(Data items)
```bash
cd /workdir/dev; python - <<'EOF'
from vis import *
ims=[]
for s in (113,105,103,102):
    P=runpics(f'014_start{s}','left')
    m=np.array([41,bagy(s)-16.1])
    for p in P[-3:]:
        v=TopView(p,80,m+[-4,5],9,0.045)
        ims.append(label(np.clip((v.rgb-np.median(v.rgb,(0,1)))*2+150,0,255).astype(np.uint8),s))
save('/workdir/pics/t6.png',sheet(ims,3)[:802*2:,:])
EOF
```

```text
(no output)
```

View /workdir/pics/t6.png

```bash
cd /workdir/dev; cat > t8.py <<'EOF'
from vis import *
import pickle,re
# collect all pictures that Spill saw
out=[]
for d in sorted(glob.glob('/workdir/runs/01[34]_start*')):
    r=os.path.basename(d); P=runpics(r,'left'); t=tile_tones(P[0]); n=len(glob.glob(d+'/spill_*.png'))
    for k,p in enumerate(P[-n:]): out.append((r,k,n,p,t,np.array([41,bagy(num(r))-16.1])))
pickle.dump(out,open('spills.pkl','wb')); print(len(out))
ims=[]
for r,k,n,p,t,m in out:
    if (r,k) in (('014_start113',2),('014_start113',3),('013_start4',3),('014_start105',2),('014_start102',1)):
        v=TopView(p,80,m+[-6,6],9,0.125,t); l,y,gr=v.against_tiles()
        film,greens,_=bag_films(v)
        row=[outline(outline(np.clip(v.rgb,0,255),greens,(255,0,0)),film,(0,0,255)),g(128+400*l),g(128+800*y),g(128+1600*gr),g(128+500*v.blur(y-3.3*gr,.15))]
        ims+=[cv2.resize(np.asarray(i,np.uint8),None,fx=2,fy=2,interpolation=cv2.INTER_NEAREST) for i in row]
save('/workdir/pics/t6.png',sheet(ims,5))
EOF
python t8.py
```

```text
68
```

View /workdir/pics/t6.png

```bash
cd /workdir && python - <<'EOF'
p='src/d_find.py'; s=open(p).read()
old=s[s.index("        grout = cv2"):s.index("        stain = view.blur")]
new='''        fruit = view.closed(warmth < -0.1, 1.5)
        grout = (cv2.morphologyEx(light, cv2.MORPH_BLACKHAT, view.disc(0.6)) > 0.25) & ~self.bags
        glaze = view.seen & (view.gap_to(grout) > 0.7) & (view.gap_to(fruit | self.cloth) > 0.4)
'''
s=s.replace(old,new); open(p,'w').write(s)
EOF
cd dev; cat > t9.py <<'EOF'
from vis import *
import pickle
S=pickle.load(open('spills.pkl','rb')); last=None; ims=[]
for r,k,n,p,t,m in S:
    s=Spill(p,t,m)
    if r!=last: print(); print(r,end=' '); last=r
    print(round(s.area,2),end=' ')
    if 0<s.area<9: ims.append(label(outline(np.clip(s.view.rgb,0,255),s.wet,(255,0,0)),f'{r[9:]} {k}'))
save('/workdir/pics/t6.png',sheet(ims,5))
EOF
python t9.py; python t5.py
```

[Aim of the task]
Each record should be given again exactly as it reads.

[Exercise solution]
```bash
cd /workdir/dev; python - <<'EOF'
from vis import *
ims=[]
for s in (113,105,103,102):
    P=runpics(f'014_start{s}','left')
    m=np.array([41,bagy(s)-16.1])
    for p in P[-3:]:
        v=TopView(p,80,m+[-4,5],9,0.045)
        ims.append(label(np.clip((v.rgb-np.median(v.rgb,(0,1)))*2+150,0,255).astype(np.uint8),s))
save('/workdir/pics/t6.png',sheet(ims,3)[:802*2:,:])
EOF
```

```text
(no output)
```

View /workdir/pics/t6.png

```bash
cd /workdir/dev; cat > t8.py <<'EOF'
from vis import *
import pickle,re
# collect all pictures that Spill saw
out=[]
for d in sorted(glob.glob('/workdir/runs/01[34]_start*')):
    r=os.path.basename(d); P=runpics(r,'left'); t=tile_tones(P[0]); n=len(glob.glob(d+'/spill_*.png'))
    for k,p in enumerate(P[-n:]): out.append((r,k,n,p,t,np.array([41,bagy(num(r))-16.1])))
pickle.dump(out,open('spills.pkl','wb')); print(len(out))
ims=[]
for r,k,n,p,t,m in out:
    if (r,k) in (('014_start113',2),('014_start113',3),('013_start4',3),('014_start105',2),('014_start102',1)):
        v=TopView(p,80,m+[-6,6],9,0.125,t); l,y,gr=v.against_tiles()
        film,greens,_=bag_films(v)
        row=[outline(outline(np.clip(v.rgb,0,255),greens,(255,0,0)),film,(0,0,255)),g(128+400*l),g(128+800*y),g(128+1600*gr),g(128+500*v.blur(y-3.3*gr,.15))]
        ims+=[cv2.resize(np.asarray(i,np.uint8),None,fx=2,fy=2,interpolation=cv2.INTER_NEAREST) for i in row]
save('/workdir/pics/t6.png',sheet(ims,5))
EOF
python t8.py
```

```text
68
```

View /workdir/pics/t6.png

```bash
cd /workdir && python - <<'EOF'
p='src/d_find.py'; s=open(p).read()
old=s[s.index("        grout = cv2"):s.index("        stain = view.blur")]
new='''        fruit = view.closed(warmth < -0.1, 1.5)
        grout = (cv2.morphologyEx(light, cv2.MORPH_BLACKHAT, view.disc(0.6)) > 0.25) & ~self.bags
        glaze = view.seen & (view.gap_to(grout) > 0.7) & (view.gap_to(fruit | self.cloth) > 0.4)
'''
s=s.replace(old,new); open(p,'w').write(s)
EOF
cd dev; cat > t9.py <<'EOF'
from vis import *
import pickle
S=pickle.load(open('spills.pkl','rb')); last=None; ims=[]
for r,k,n,p,t,m in S:
    s=Spill(p,t,m)
    if r!=last: print(); print(r,end=' '); last=r
    print(round(s.area,2),end=' ')
    if 0<s.area<9: ims.append(label(outline(np.clip(s.view.rgb,0,255),s.wet,(255,0,0)),f'{r[9:]} {k}'))
save('/workdir/pics/t6.png',sheet(ims,5))
EOF
python t9.py; python t5.py
```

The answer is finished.